Alcohol poisoning is largely preventable. How do you get alcohol poisoning? This is a question that will help you understand how to prevent it. Alcohol intoxication occurs when you binge drink within a short time. Some of these tips will help:

  1. Moderate drinking: If you really want to take alcohol, reduce the quantity to a minimal level that will not result in intoxication.
  2. Avoid binge drinking: You can drink over a long period of time. You metabolize the alcohol in bits this way without getting overwhelmed by it.
  3. Eating and drinking: A good practice would be to eat while drinking and even after drinking. If your stomach is empty, the alcohol will be absorbed faster into your bloodstream, resulting in intoxication for you.
  4. Staying hydrated: Alcohol is a diuretic that could result in dehydration. Intaking water during and after drinking alcohol will help you stay hydrated.

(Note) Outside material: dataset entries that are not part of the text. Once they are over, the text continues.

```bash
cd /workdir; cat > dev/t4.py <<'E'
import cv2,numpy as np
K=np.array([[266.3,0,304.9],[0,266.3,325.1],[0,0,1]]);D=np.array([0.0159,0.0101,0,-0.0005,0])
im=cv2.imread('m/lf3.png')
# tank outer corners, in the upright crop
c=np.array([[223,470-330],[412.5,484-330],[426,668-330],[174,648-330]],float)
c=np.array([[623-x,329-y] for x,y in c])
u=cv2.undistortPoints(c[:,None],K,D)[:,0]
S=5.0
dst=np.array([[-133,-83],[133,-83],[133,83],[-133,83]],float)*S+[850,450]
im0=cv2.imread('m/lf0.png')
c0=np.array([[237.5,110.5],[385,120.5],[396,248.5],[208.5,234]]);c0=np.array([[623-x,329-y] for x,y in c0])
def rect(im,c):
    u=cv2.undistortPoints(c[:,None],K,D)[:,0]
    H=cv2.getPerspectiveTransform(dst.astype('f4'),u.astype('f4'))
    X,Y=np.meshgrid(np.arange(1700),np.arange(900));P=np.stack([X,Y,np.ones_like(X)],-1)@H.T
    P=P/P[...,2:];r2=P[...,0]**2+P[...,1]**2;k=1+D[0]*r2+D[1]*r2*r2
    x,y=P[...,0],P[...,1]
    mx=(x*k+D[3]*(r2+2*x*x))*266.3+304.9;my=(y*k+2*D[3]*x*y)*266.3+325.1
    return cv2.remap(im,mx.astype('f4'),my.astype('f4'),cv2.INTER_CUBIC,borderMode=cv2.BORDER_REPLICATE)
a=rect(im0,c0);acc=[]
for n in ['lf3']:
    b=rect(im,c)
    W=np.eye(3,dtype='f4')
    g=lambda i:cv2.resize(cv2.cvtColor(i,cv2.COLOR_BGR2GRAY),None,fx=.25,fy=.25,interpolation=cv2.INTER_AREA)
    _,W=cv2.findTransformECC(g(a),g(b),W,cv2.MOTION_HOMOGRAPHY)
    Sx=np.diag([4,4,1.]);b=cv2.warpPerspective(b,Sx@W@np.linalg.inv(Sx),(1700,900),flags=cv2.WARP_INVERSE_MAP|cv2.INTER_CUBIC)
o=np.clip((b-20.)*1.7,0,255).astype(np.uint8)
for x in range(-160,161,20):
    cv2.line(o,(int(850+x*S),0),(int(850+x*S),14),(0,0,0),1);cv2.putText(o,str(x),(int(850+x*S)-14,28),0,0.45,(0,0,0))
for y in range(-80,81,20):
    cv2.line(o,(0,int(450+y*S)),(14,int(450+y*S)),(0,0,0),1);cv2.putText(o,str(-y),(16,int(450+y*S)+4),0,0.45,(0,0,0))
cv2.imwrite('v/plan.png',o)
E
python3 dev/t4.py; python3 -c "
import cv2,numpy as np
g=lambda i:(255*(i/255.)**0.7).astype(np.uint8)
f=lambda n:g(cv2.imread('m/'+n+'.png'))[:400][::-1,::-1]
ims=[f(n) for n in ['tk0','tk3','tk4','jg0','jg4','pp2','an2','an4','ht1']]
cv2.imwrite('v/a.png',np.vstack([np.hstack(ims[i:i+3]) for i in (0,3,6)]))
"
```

Public Health Campaigns and Education

Awareness is an important tool in preventing chronic alcohol intoxication. Some people are confused about why it’s important to prevent intoxication, while others are unsure about how to do it. Public health education with alcohol poisoning as the subject matter can go a long way toward preventing intoxication.

Seeking Help for Alcohol Addiction

Just like any other habit, alcohol intake can be addictive. There is a need to seek help from the right set of professionals in order to make remarkable progress. Counseling sessions will definitely help to provide a strategic approach to reducing the incidence of alcohol poisoning. Depending on where you reside, there are specific government agencies that can help with this.

Myths and Misconceptions

There are numerous myths and misconceptions about alcohol poisoning out there. Some of these are due to a lack of awareness and knowledge of how this works. Here are some:

  1. Sleeping it off is safe. This can be dangerous. Choking on vomit is a serious effect of alcohol poisoning due to the inability to control the gag reflex effectively. Sleeping would be worse if it happened.
  2. A cold shower or coffee can wake someone up. This is largely untrue. A shower or cup of coffee does not expedite a person’s sobering process.
  3. Alcohol is not as harmful as other drugs. Alcohol intake over a long period of time can predispose you to some diseases, such as cancer.


Alcohol poisoning is a common phenomenon that has increasingly become popular over the years. Most people end up in the ED due to their own alcohol intoxication, which could have been avoided by them. Individual’s symptoms determine the treatments for alcohol poisoning.

The best approach to alcohol poisoning is prevention. One can still consume alcohol without going through a painful intoxication process. This is possible with proper awareness and education among the masses. There are also dedicated centers with available professionals ready to help in cases of need. Seek help and achieve the goal of beating repeated alcohol intoxication.